Dados da 16ª Regional de Saúde (RS), de Apucarana, apontam que nos primeiros seis meses de 2016 foram 76 acidentes graves de trabalho e três óbitos. Entre as causas de morte são uma queda de altura e duas de motos. No último caso, as vítimas estavam a serviço da empresa. No ano passado, no mesmo período, foram quatro óbitos, sendo duas quedas de moto, um traumatismo craniano, e 59 acidentes graves. O levantamento revela um aumento de 28% nos casos de acidentes graves em Apucarana.

Ainda de acordo com o balanço da 16ª RS, fevereiro foi o mês que registrou o maior número de acidentes, 18 no total. E janeiro foi o com menor número de ocorrências, 5. No ano passado, fevereiro também apresentou o maior registro de acidentes, com 20 situações, e janeiro manteve o menor índice, com 5 notificações.

Diante do avanço de casos de acidente de trabalho, o chefe da Agência do Ministério do Trabalho, Anacleto Romagnoli Filho, de Apucarana, observa a importância de seguir as normas de segurança recomendadas para cada setor e também a a Comissão Interna de Prevenção de Acidentes (CIPA), que é obrigatória para empresas com mais de 20 funcionários. “Os trabalhadores devem seguir sempre as normas de segurança, mesmo que tenham experiência, e a empresa deve zelar por seus funcionários”, exemplifica.

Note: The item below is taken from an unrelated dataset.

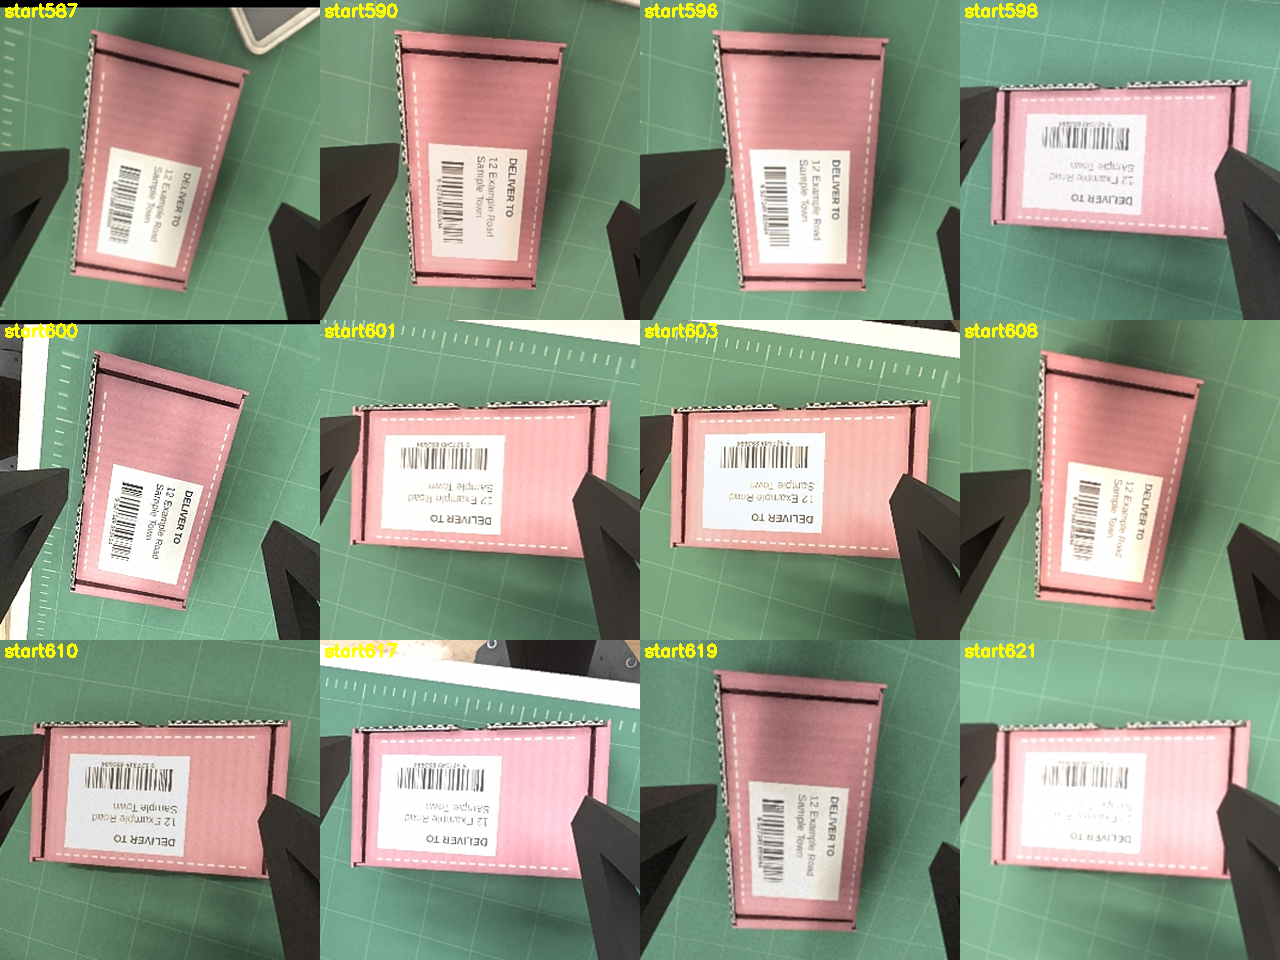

Romagnoli avalia que no caso do acidente todos os envolvidos saem perdendo. “O funcionário, que pode perder alguma habilidade física, a empresa, que perde um funcionário, e a união, que libera o auxílio”, comenta.

Queda em Arapongas

Na contramão da região de Apucarana, a agência da Previdência Social de Arapongas, que atende também Sabáudia, registrou uma redução de 9% na liberação de auxílio-doença por causa de acidente de trabalho e pensão por morte. No ano passado, de janeiro a junho, foram 203 benefícios, já neste ano, no mesmo período, foram 274, uma diferença de 28 benefícios.

Segundo dados da 16ª Regional de Saúde (RS), de Apucarana, no primeiro semestre desde ano ocorreram nos dois municípios 32 acidentes graves e nenhum óbito. De janeiro a junho de 2015, 33 trabalhadores sofreram acidentes considerados graves, e nenhum óbito também. Neste ano, o número de notificações por mês variou de quatro a seis. Já no ano passado, março apresentou 15 situações, a maior registrada no semestre.